Kolkata's growth, population-wise, has been phenomenal. In the seventies of the century its population of 8 million was nine times more than what it was at turn of the century. Today's Kolkata is a dire contrast to the Kolkata of the 19th century. Rabindranath Tagore who was born in Kolkata in 1861 reminisced about his childhood in the city thus (translation from Bengali): "I was born in an old-fashioned Kolkata—a Kolkata where hackney carriages used to ply raising layers of dust all around, drawn by emaciated horses.... There was no tram, no bus, no motor car. That was a time when haste and tension were unknown, days rolled on at a leisurely pace. The Babus used to go to their offices after a snatch at the hookah and munching betels on the way; some went by palanquins and some by carriages hired jointly. . .”

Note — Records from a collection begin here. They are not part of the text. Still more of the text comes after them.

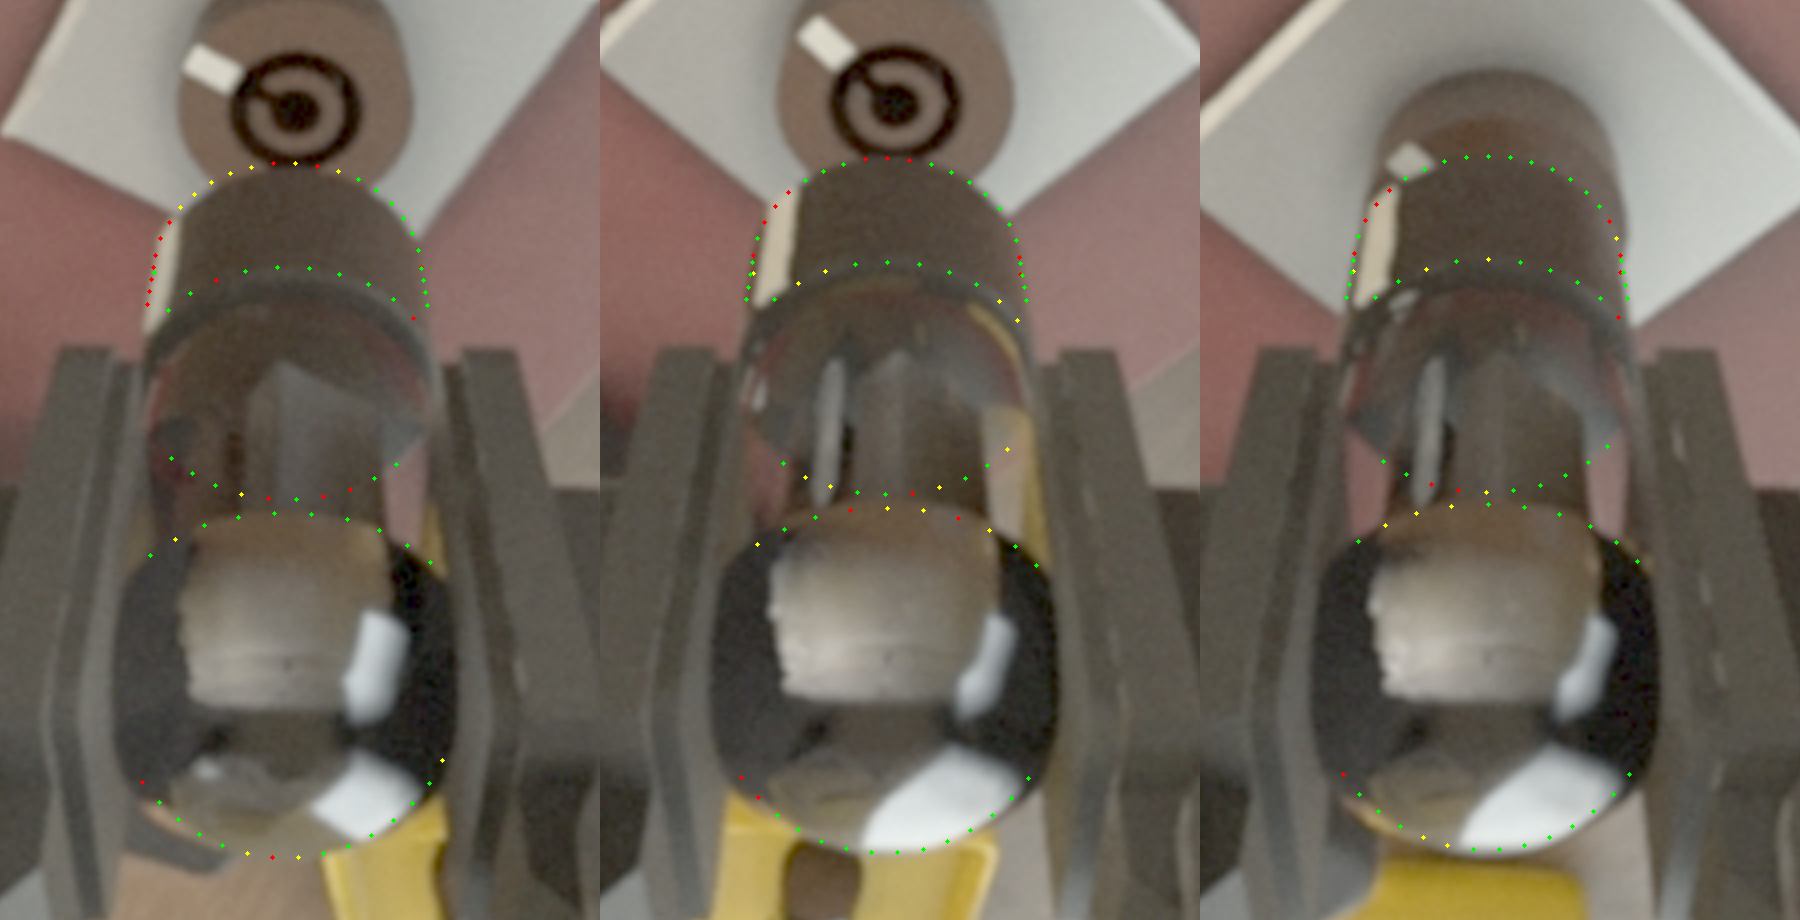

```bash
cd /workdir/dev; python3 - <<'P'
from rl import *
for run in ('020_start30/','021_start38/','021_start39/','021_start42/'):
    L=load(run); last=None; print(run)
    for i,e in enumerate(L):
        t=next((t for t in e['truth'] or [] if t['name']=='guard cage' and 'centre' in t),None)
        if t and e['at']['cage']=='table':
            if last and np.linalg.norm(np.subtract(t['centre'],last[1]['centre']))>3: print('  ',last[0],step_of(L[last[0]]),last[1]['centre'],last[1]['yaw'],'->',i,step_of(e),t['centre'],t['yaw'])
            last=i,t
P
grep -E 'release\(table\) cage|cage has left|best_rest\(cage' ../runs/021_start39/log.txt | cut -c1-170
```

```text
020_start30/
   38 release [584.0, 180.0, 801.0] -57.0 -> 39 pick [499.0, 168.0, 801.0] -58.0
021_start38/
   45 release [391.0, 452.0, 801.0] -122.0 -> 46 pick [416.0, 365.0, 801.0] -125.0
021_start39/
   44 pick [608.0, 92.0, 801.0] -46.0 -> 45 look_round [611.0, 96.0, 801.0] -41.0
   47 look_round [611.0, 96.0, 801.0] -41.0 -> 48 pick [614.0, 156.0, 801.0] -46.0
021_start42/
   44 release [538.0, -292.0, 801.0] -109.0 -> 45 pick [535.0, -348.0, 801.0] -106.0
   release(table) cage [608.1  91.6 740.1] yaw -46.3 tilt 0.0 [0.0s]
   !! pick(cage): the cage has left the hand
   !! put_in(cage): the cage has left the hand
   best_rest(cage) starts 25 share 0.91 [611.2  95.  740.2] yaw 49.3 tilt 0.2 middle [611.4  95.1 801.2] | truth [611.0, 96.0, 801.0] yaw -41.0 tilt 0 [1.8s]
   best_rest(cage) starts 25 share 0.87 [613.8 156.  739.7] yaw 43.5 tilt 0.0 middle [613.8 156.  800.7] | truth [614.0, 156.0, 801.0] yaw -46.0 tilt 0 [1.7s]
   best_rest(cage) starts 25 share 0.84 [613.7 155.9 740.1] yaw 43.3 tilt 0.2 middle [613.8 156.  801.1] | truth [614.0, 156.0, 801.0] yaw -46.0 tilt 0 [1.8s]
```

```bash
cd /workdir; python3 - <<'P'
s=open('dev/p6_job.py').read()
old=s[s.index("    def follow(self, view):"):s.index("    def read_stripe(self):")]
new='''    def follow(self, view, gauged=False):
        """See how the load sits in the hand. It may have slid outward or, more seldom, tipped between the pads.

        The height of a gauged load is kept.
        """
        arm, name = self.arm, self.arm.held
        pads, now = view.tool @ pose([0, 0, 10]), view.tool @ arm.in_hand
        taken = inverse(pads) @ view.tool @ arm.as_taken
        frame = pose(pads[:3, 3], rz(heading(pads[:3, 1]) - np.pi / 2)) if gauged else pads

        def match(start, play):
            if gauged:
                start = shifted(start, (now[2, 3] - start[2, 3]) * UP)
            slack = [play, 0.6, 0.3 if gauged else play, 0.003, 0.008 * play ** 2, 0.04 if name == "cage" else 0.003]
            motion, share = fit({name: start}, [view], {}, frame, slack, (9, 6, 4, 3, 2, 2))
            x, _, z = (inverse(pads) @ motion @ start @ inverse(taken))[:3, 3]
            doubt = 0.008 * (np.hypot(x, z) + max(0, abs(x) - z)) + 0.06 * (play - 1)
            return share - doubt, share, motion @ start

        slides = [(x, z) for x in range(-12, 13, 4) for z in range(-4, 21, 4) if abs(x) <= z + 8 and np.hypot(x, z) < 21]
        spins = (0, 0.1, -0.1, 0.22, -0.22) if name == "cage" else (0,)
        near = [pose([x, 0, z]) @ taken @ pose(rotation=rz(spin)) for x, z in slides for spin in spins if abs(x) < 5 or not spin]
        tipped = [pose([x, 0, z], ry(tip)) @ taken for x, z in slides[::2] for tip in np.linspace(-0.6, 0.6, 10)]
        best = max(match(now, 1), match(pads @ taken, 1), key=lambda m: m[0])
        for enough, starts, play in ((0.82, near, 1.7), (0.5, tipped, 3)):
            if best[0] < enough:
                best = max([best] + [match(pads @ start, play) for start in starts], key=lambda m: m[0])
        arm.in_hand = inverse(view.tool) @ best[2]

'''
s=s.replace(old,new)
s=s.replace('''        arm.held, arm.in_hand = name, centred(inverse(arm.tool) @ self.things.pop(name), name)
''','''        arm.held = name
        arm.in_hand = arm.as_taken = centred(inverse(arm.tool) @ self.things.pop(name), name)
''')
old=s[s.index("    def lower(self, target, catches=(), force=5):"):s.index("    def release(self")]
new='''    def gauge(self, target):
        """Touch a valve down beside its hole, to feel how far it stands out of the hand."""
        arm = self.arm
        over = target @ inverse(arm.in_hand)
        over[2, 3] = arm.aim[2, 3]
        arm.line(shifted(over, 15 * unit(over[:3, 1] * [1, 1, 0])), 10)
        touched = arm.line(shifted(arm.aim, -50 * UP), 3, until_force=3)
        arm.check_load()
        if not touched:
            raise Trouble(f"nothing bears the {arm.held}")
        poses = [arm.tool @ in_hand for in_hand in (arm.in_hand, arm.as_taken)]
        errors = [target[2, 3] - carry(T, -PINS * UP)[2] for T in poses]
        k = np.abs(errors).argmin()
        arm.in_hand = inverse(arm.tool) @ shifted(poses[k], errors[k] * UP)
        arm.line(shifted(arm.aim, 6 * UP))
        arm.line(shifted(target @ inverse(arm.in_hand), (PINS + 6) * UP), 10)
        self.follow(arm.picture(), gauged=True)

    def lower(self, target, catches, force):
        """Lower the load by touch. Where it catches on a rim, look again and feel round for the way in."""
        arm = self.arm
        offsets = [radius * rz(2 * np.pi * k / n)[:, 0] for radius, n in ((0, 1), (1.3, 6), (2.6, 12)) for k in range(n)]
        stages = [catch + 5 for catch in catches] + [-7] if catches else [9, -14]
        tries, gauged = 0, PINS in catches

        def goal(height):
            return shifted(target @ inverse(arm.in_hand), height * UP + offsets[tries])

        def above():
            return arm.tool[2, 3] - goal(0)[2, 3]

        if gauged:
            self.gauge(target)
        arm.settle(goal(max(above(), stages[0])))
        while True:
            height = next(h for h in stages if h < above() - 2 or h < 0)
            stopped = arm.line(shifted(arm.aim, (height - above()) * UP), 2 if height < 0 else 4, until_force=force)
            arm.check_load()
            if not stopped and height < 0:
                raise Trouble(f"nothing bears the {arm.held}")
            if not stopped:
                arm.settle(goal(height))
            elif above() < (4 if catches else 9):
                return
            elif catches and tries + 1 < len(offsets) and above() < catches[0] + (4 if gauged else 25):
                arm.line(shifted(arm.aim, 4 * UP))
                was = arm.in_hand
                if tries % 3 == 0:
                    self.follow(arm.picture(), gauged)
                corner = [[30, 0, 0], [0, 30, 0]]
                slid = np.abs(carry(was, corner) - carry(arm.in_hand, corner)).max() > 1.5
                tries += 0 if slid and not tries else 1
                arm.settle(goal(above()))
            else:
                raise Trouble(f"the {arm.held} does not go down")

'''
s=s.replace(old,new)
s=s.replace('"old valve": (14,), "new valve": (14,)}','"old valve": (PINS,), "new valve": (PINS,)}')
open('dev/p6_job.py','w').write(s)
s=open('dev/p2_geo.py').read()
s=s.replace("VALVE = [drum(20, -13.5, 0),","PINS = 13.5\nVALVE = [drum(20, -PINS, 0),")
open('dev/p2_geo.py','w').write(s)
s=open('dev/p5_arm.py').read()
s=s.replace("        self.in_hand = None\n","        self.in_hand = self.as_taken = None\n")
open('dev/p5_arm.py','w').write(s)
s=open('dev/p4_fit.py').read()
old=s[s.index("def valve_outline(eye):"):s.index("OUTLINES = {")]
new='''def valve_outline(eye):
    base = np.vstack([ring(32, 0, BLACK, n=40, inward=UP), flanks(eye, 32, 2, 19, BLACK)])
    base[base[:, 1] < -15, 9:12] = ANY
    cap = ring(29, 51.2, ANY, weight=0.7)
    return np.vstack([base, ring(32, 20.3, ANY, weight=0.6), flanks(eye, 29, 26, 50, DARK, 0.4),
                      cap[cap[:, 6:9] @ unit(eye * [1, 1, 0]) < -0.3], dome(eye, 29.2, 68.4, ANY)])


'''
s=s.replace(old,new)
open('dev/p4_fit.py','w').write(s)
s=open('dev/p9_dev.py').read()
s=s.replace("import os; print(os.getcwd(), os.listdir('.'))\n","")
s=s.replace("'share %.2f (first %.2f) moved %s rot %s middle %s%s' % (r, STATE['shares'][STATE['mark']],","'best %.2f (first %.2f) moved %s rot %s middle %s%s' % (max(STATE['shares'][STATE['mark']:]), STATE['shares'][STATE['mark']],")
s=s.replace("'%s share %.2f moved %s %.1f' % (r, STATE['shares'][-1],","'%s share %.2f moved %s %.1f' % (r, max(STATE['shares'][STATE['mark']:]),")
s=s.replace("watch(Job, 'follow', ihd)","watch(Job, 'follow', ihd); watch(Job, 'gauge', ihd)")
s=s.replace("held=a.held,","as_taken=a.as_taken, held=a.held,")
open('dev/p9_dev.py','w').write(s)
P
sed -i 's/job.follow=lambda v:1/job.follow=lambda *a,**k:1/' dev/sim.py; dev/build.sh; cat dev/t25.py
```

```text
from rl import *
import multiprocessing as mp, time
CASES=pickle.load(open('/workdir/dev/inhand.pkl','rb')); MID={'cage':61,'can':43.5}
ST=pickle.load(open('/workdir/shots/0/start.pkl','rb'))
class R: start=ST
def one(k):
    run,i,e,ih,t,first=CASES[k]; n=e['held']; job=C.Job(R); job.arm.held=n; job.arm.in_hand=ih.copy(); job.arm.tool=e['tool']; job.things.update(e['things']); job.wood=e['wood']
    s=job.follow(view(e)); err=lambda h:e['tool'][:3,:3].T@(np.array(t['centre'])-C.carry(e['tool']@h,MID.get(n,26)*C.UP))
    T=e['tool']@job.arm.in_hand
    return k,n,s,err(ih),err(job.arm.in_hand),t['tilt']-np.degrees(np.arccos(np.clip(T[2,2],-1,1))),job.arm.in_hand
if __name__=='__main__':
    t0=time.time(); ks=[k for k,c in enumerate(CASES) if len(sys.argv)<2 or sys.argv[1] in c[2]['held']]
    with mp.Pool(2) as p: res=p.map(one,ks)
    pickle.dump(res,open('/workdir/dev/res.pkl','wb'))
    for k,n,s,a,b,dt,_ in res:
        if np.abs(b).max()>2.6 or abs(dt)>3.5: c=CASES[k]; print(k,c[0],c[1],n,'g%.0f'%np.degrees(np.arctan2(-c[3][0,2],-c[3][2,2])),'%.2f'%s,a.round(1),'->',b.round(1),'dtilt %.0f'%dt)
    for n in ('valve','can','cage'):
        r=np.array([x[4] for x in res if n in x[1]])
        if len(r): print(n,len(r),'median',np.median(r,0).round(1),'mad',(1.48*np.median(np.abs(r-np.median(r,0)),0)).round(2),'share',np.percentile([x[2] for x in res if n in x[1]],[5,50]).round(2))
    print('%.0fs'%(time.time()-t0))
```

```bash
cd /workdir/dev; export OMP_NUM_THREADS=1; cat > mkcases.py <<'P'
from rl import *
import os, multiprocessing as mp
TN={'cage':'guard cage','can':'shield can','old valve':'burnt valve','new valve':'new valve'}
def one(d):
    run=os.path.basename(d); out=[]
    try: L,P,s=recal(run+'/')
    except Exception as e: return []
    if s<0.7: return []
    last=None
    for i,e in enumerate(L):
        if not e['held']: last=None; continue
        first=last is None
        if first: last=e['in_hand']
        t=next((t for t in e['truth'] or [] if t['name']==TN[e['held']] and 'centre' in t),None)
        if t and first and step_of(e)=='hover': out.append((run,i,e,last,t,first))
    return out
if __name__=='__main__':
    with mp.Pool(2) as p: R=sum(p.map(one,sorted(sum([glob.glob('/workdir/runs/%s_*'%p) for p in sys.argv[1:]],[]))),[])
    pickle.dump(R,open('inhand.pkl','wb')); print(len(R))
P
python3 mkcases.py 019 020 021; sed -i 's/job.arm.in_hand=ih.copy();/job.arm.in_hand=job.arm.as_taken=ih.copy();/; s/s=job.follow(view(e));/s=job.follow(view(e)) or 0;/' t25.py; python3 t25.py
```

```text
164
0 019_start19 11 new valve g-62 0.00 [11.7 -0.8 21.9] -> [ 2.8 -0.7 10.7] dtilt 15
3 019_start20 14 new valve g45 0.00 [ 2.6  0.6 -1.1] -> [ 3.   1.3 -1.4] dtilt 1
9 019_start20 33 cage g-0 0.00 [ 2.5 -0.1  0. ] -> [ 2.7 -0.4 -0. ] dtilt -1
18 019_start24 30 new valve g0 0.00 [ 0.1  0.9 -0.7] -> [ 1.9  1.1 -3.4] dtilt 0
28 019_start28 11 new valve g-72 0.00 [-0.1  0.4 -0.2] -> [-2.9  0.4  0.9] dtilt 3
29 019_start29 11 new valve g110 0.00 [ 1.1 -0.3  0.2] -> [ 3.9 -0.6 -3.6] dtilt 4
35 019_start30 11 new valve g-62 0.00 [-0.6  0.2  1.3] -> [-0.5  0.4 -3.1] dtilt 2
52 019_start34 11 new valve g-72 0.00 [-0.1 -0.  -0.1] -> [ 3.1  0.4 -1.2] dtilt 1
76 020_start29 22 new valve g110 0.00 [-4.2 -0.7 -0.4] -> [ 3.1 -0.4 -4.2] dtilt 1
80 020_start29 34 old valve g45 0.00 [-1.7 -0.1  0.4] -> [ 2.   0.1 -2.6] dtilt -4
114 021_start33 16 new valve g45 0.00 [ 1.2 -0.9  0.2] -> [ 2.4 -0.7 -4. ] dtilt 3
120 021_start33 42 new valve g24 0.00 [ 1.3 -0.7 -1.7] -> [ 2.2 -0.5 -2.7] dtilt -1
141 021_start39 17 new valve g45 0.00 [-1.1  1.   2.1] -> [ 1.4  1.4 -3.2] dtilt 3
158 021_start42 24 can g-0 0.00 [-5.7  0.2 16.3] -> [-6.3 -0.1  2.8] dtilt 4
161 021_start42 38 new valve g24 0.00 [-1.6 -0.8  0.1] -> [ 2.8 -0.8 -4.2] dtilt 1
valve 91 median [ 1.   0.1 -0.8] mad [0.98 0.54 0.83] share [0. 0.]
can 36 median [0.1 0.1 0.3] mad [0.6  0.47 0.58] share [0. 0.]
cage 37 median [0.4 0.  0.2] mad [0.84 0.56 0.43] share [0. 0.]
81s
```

Bengal also becomes the focus of the dispute for independence. Numerous reform movements were born in Kolkata under the impulse of the Bengali intellectuals. In 1912, the British decided to transfer the capital from Kolkata to Delhi, following a series of disturbances and the bitter failure of the partition of Bengal. This transfer did not prevent Kolkata from continuing to grow, both economically and demographically. The city suffered enormously during independence as its population was composed of Hindus and Muslims. It still suffered in 1971 when the creation of Bangladesh because it saw the influx of thousands of Pakistani refugees. Mother Theresa made known the problems of Calcutta to the whole world.
Today's Kolkata is a weird combination of many contrasts: palaces and slums, art and filth. A contemporary Bengali writer, Manik Bandopadhyay, calls it "tense, restless, alert, fearful, calm, patient, despairing, jolly, ugly, beautiful, stubborn, tender, filthy, great." But nobody can deny that Kolkata, India's one of the largest cities, has a vibrant soul of its own. One has to be in Kolkata for a few days to experience it. Today the city is still overcrowded and presents visitors with a face often despairing. Kolkata is still nevertheless the cultural capital of India and offers an undeniable and astonishing charm. It is equipped with a subway.